Editorial

Gupta AS

Pregnant women can be affected by acute conditions related to the abdominal viscus. Acute abdomen is an emergency in all patients and a decision regarding surgical management is usually needed. Acute abdomen in pregnancy can be due to conditions specific, associated or incidental to pregnancy. Pregnant women with acute abdomen many times are seen primarily by the obstetrician. The obstetrician should be aware about the incidental causes while evaluating such patients so as not to delay diagnosis and appropriate treatment. A need for multidisciplinary consultation should always be considered and sought. Cause of acute abdomen in pregnancy may be difficult to elicit due to altered anatomy, physiology and altered laboratory parameters. Many of the incidental causes like acute appendicitis, cholecystitis, pancreatitis may mimic the normal symptoms of pregnancy like nausea and vomiting.
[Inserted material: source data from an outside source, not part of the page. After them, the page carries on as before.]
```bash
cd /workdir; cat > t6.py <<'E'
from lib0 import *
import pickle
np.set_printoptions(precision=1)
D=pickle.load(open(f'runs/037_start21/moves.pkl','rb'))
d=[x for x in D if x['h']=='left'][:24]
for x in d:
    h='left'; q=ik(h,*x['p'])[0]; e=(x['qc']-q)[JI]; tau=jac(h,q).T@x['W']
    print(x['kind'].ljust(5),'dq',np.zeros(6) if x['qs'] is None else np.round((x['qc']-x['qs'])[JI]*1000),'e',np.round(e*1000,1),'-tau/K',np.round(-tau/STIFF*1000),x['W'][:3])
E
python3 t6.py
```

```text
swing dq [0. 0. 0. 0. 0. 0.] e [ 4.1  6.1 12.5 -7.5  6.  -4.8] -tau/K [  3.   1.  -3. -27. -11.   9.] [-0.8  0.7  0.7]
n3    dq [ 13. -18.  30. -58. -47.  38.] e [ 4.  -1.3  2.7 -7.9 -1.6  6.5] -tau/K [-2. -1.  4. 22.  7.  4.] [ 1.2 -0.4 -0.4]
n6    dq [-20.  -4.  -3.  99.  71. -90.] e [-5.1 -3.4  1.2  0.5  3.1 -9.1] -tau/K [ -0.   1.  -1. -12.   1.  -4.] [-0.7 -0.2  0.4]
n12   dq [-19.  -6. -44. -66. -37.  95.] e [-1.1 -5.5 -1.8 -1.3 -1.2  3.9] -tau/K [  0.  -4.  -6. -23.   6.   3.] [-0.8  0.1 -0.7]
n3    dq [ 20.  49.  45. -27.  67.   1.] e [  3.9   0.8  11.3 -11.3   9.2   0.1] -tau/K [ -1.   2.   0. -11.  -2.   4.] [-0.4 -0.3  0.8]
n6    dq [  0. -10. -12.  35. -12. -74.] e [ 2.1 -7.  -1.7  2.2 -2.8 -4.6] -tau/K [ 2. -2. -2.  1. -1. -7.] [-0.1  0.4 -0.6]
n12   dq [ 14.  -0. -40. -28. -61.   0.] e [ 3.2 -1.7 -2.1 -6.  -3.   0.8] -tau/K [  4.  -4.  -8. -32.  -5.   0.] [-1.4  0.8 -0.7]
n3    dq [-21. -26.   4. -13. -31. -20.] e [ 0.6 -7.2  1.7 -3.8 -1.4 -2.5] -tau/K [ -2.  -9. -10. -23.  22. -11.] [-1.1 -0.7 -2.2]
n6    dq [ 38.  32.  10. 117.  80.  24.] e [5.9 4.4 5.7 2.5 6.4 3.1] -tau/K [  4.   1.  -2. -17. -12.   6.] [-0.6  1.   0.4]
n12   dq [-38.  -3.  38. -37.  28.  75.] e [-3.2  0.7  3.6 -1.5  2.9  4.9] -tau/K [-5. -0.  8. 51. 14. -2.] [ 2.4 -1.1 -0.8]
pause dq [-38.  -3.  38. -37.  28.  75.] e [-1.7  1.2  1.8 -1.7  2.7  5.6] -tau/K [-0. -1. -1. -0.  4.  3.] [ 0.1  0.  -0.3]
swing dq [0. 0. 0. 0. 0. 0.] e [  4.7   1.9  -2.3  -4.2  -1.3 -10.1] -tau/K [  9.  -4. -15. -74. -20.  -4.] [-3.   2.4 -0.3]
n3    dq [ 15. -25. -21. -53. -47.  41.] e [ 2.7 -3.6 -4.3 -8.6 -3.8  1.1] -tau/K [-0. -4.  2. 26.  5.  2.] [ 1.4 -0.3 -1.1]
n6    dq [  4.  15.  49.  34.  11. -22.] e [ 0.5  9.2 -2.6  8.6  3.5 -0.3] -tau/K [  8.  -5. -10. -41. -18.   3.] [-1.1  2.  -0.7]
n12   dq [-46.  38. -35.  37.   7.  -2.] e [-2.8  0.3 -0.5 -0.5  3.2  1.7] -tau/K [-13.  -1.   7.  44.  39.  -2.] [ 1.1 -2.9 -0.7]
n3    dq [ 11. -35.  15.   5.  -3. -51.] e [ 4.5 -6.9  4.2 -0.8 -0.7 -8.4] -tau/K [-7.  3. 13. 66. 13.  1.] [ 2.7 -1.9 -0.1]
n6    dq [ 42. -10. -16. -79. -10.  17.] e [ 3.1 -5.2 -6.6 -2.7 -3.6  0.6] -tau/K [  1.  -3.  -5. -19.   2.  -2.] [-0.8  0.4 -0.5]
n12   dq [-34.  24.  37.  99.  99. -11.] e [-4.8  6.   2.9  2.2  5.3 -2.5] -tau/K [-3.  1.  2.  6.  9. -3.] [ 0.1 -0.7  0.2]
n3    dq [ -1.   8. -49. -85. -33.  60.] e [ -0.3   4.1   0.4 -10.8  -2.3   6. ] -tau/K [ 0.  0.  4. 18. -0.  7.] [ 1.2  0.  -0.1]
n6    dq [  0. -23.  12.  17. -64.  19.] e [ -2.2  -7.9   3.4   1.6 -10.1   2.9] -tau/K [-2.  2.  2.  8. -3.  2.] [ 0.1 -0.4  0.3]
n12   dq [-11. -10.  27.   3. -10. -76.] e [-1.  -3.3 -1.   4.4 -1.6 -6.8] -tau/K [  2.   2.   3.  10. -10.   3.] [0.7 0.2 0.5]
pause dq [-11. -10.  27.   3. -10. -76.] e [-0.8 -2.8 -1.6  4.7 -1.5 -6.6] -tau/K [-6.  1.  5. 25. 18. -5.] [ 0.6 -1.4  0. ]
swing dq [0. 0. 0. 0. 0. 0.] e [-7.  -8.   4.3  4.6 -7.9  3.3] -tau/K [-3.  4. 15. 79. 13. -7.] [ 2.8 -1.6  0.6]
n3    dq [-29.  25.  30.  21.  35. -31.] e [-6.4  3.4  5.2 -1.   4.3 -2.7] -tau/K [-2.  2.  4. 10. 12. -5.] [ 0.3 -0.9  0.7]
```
Leucocytosis that is an important investigation of infectious and inflammatory pathology is also seen in normal pregnancy thus diluting its importance. Abdominal signs of tenderness, guarding and rigidity are also not very prominent as the enlarged gravid uterus has already stretched the peritoneum in advanced pregnancy thus limiting the occurrence of overt peritoneal signs. Examining the woman in the right or the left lateral position and displacing the gravid uterus may help in identifying the organ causing the pain.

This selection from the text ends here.